Dibenzoylmethane (DBM) is an organic compound with the formula (C_{6}H_{5}C(O))_{2}CH_{2}. DBM is the name for a 1,3-diketone, but the compound exists primarily as one of two equivalent enol tautomers. DBM is a white solid. Due UV-absorbing properties, derivatives of DBM such as avobenzone, have found applications as sunscreen products.

==Synthesis and reactions==
DBM is prepared by condensation of ethyl benzoate with acetophenone.

Like other 1,3-diketones (or their enols), DBM condenses with a variety of bifunctional reagents to give heterocycles. Hydrazine gives diphenylpyrazole. Urea and thiourea also condense to give six-membered rings. With metal salts, the conjugate base of DBM forms complexes akin to the metal acetylacetonates.

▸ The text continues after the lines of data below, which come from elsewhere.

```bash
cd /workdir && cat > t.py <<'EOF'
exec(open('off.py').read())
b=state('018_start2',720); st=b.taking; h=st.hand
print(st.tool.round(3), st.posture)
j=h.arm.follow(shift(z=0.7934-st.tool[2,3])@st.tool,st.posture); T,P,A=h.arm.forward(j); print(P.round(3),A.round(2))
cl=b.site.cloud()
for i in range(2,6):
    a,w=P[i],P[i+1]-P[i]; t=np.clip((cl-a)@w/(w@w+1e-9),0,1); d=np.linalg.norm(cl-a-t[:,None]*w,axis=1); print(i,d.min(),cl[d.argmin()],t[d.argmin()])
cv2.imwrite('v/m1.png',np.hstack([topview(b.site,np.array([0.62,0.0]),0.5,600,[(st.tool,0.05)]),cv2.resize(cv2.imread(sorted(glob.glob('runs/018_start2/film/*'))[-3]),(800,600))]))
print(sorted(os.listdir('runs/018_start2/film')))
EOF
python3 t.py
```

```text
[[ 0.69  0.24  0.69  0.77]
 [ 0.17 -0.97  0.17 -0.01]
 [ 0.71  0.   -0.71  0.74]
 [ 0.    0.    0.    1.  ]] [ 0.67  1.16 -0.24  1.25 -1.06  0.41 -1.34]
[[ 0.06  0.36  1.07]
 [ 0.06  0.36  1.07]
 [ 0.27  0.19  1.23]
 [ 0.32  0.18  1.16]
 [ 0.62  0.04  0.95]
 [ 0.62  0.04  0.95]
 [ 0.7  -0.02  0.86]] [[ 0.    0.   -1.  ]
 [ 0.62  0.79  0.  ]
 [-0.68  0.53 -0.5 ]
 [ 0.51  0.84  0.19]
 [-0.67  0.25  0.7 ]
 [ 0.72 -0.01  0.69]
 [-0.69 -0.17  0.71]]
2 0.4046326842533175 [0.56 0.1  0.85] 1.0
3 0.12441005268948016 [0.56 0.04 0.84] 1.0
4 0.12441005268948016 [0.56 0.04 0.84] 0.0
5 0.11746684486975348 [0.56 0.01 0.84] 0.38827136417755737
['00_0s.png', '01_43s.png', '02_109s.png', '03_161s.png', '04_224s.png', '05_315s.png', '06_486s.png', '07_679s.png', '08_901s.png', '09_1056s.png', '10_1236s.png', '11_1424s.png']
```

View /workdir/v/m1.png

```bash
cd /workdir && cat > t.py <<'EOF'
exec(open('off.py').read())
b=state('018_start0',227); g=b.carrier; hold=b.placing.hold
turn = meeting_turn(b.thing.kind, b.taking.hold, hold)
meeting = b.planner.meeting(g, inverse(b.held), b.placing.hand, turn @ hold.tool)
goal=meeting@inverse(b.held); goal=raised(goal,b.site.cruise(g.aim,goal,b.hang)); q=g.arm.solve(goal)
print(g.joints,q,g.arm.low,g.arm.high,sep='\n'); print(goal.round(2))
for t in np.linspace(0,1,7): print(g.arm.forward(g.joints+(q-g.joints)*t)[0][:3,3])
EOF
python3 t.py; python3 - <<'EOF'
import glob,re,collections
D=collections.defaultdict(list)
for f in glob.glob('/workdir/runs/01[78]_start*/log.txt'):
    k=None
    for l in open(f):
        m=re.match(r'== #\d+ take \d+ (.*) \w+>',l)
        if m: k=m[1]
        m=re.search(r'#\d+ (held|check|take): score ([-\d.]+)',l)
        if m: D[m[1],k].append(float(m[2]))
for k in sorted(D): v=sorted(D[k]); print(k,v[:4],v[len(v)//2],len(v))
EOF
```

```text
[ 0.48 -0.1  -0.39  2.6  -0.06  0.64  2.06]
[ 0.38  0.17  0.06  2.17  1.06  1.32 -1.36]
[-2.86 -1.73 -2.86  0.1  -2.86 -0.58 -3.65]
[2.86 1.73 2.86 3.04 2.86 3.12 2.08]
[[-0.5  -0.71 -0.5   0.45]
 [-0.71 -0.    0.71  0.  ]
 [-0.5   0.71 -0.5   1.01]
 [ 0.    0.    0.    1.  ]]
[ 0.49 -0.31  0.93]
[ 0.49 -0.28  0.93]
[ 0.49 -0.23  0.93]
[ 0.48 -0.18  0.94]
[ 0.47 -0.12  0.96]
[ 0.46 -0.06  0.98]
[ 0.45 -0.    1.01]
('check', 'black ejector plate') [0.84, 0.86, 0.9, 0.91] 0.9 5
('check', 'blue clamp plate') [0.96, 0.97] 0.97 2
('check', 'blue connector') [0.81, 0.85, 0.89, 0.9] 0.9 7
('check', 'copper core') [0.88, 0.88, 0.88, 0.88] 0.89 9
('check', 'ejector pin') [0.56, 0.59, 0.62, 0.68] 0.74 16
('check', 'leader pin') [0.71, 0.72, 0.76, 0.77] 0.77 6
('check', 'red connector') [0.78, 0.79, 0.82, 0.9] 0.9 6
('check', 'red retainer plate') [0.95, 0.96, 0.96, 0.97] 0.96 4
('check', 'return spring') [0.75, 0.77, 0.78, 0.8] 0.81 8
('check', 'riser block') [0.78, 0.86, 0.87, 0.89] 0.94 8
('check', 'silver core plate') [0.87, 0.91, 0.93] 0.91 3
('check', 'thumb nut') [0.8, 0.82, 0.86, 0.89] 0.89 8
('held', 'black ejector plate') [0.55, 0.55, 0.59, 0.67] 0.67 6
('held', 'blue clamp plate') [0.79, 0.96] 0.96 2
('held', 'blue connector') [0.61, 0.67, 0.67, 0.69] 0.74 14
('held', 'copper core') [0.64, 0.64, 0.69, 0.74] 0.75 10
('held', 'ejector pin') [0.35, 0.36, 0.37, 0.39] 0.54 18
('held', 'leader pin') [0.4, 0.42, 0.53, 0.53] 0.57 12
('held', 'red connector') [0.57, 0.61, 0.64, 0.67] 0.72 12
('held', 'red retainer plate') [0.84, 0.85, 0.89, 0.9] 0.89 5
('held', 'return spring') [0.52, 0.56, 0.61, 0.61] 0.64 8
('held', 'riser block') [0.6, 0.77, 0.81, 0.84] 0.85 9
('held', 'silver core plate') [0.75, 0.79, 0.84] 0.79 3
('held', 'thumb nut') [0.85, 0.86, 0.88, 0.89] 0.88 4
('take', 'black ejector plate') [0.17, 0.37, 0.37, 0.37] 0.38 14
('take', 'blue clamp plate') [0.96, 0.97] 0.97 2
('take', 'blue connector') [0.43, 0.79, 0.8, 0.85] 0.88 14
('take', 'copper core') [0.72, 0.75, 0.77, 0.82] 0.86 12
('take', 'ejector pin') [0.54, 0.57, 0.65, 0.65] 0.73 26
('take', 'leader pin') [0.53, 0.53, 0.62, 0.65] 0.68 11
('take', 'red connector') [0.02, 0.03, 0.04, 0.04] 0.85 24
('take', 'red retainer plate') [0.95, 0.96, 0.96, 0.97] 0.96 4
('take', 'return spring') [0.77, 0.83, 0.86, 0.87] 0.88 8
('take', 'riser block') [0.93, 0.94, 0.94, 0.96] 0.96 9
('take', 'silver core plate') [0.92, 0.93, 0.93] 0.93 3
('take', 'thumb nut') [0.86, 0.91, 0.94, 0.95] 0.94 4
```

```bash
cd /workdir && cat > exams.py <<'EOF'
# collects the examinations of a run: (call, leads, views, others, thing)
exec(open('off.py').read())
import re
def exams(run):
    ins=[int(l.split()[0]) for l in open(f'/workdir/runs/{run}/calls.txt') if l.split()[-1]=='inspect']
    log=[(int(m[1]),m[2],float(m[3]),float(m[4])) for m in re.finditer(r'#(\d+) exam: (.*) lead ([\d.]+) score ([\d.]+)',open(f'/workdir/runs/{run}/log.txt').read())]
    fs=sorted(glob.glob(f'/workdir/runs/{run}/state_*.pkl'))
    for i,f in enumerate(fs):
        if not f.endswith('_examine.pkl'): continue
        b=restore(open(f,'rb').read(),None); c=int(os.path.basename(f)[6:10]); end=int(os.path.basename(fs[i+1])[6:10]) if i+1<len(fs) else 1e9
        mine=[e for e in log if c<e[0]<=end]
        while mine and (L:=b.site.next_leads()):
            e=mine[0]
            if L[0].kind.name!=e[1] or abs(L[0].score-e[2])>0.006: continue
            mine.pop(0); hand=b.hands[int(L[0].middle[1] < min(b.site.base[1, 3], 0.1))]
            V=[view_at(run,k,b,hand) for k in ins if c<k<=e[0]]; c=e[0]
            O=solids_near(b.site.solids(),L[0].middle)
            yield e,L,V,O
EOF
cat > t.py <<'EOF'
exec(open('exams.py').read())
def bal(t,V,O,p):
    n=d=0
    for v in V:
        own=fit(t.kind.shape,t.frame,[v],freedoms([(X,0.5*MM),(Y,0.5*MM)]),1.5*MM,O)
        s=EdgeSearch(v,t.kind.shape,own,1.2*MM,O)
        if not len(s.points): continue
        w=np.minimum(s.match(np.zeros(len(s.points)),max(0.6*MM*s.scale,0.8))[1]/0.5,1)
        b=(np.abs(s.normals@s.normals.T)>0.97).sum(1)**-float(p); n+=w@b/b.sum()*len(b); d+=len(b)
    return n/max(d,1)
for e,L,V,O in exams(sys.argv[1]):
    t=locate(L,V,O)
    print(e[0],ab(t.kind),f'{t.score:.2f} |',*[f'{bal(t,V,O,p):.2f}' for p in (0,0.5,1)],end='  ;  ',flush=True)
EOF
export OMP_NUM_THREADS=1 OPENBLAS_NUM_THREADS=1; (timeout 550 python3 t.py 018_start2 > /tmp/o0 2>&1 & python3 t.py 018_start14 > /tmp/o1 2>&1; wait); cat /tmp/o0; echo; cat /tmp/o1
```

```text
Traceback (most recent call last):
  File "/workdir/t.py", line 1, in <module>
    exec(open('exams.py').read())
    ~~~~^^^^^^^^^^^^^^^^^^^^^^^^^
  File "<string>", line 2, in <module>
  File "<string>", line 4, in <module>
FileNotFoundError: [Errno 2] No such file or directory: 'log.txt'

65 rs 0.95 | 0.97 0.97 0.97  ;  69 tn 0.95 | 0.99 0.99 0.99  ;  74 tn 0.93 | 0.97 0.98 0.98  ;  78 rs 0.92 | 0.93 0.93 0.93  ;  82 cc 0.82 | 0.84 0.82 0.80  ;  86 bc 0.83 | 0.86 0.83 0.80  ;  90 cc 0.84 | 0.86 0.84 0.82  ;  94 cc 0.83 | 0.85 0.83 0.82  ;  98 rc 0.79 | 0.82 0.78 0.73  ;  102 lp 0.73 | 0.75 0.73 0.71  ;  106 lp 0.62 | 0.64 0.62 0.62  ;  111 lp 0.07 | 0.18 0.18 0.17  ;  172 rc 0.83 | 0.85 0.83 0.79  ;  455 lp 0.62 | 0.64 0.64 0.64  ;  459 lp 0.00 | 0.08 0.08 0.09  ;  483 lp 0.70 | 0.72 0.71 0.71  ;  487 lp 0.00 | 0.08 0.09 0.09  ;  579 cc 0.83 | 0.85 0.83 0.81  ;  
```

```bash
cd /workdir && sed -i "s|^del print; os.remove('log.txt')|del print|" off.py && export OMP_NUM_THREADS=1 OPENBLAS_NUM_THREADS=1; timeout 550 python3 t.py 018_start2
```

==Occurrence and medicinal properties==

Curcumin, structurally related to DBM, is the bright yellow component of the spice turmeric.

Dibenzoylmethane (DBM) is a minor constituent in the root extract of Licorice (Glycyrrhiza glabra in the family Leguminosae). It is also found in Curcumin. These occurrences have led to investigations into the medicinal properties of this class of compounds.

DBM (and trazodone) slow disease progression by preventing the cessation of protein synthesis in neurons.